La commissaire de l’exposition, Carolyn Christov-Bakargiev, conservatrice du château de Rivoli à Turin, adoube Joe. Elle le convie aux rencontres avec les journalistes, aux réceptions, aux discussions. La cité scintille de mille feux féériques. Au-delà du spectacle, stimuler les perceptions, les sensations, les émotions. Joe, dans sa fameuse veste patchwork, sous son indévissable béret bleu nuit, aménage son installation autour d’un arbre, reproduction fidèle d’un coin de sa cour à Dakar. Il me montre ses nouvelles chaussures, « des œuvres d’art » me dit-il. Des tissus sénégalais, des boubous rouges  suspendus aux branches, des noix de cola, des calebasses, des morceaux de bois, une malle ouverte, des croix, des poupées, le tout flambant neuf, expressément confectionné pour l’événement. Les étoffes et les frondaisons flottent, vibrent de concert. Les couleurs vives s’impriment dans les yeux comme des fleurs. Le sensible rend fortuits les commentaires. Issa Samb  s’est fait une religion de l’art total, poète, dramaturge, acteur, sculpteur, peintre, préhistorien, transsaharien, phalanstérien, marabout, sorcier, exorciste, prophète, féticheur, géomancien, magicien, faluche bellétrienne, pipe sartrienne, désinvolture guévarienne. Un artiste charismatique, centrifuge, thaumaturge, doué de sapience et de percipience.
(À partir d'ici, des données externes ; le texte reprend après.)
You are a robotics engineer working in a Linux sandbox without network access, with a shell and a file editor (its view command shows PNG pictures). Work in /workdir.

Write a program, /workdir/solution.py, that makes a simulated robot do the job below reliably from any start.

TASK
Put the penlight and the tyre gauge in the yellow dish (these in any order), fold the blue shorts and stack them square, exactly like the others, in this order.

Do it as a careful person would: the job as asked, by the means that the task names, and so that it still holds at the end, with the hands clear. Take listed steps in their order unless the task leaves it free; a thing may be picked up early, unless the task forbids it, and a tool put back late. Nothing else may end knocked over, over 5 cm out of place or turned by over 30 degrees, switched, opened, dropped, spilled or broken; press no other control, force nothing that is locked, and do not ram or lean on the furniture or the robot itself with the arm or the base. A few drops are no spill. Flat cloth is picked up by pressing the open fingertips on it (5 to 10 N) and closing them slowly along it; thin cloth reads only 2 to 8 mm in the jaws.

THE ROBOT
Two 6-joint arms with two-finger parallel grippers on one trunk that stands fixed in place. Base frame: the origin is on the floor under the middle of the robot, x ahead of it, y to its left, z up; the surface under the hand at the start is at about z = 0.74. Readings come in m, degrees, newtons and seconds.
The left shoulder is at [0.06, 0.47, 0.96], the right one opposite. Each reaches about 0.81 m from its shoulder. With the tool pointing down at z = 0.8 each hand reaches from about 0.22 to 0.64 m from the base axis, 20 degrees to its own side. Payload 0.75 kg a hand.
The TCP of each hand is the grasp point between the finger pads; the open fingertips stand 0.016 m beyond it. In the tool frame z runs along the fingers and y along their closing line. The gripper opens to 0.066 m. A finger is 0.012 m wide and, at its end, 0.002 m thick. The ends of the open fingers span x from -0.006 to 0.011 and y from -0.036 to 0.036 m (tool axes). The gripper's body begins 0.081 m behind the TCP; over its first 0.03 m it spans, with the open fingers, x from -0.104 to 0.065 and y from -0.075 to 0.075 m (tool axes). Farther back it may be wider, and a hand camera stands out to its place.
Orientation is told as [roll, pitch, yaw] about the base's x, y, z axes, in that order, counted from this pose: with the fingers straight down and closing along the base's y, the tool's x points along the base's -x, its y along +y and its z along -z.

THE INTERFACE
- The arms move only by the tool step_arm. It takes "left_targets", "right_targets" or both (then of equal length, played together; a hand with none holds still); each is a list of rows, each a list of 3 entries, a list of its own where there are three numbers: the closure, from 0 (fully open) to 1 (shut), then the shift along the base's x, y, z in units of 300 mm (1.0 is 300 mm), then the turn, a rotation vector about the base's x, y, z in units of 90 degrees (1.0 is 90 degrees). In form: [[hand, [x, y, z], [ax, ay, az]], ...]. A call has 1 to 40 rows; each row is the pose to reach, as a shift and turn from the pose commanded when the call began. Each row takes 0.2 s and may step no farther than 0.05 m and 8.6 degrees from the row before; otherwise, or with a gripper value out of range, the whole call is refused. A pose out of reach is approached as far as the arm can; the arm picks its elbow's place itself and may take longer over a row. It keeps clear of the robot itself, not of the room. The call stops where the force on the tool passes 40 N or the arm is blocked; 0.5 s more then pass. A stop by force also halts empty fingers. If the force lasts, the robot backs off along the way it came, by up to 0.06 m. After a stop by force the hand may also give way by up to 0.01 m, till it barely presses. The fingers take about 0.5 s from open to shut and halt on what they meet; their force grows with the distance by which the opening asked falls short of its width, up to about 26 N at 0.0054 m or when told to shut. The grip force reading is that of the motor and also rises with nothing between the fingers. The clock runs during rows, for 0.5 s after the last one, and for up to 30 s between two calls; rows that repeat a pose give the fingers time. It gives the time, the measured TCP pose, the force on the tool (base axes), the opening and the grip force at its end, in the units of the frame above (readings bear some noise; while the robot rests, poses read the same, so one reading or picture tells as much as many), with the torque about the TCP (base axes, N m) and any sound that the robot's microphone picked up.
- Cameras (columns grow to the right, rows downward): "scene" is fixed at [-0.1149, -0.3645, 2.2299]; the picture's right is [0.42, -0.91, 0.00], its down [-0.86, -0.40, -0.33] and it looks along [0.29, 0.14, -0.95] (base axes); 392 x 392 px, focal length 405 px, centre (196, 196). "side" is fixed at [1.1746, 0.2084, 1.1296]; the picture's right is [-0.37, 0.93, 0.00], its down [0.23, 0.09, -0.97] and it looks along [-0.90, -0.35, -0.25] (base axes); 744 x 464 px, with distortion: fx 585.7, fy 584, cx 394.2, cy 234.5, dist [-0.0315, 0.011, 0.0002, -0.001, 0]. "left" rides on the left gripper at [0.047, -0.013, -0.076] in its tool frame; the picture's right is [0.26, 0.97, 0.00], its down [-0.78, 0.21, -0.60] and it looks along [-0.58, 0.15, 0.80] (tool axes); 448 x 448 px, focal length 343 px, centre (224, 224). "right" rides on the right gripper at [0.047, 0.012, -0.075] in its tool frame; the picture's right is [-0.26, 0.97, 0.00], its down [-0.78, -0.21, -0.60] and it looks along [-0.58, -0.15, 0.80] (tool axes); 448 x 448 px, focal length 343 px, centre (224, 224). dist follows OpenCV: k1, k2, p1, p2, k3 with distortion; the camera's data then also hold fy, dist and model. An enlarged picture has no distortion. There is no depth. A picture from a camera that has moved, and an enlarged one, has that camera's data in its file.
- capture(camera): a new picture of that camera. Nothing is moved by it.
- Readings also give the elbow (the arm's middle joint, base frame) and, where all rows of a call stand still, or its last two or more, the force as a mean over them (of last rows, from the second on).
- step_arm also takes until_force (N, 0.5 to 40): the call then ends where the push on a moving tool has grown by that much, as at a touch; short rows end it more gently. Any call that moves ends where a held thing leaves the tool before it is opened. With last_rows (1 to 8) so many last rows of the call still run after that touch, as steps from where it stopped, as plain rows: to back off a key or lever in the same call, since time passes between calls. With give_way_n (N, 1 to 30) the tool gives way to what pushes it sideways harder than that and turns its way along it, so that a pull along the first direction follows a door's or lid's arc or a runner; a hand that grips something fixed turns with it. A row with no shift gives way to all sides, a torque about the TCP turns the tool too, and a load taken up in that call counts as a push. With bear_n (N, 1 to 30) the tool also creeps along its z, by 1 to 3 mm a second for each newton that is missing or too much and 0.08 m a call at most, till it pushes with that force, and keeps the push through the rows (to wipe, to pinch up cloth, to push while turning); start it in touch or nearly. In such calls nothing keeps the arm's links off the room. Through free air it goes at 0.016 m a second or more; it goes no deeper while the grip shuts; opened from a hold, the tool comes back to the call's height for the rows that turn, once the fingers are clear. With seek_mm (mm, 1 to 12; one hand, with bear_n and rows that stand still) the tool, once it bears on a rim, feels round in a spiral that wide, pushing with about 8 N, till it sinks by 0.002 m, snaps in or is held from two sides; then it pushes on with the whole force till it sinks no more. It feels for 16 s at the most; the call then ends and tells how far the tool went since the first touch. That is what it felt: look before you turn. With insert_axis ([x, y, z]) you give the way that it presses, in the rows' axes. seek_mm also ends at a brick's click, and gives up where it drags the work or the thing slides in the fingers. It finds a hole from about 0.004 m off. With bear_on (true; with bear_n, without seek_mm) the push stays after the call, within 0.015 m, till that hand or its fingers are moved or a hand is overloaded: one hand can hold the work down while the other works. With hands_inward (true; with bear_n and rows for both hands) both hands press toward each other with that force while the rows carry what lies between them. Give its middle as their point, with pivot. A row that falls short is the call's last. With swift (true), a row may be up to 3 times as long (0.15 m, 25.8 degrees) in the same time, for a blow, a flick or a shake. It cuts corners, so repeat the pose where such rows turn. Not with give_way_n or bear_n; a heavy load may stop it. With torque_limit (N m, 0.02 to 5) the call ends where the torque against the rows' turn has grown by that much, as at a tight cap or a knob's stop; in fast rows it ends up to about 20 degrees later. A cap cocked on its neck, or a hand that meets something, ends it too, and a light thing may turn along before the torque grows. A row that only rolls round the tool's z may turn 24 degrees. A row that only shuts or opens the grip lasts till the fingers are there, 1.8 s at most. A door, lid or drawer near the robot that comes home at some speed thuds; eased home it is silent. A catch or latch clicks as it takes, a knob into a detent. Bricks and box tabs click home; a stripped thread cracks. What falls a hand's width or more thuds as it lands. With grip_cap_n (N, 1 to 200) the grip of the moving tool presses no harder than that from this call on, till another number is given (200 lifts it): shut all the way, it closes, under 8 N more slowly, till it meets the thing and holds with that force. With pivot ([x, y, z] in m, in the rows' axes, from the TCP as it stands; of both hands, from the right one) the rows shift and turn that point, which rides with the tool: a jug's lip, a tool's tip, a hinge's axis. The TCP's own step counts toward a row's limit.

*Mustapha Saha, Sociologue, poète, artiste peintre,  cofondateur du Mouvement du 22 Mars et figure historique de Mai 68. Ancien sociologue-conseiller au Palais de l’Elysée. Nouveaux livres : « Haïm Zafrani. Penseur de la diversité » (éditions Hémisphères/éditions Maisonneuve & Larose, Paris, 2020), « Le Calligraphe des sables », (éditions Orion, Casablanca, 2021).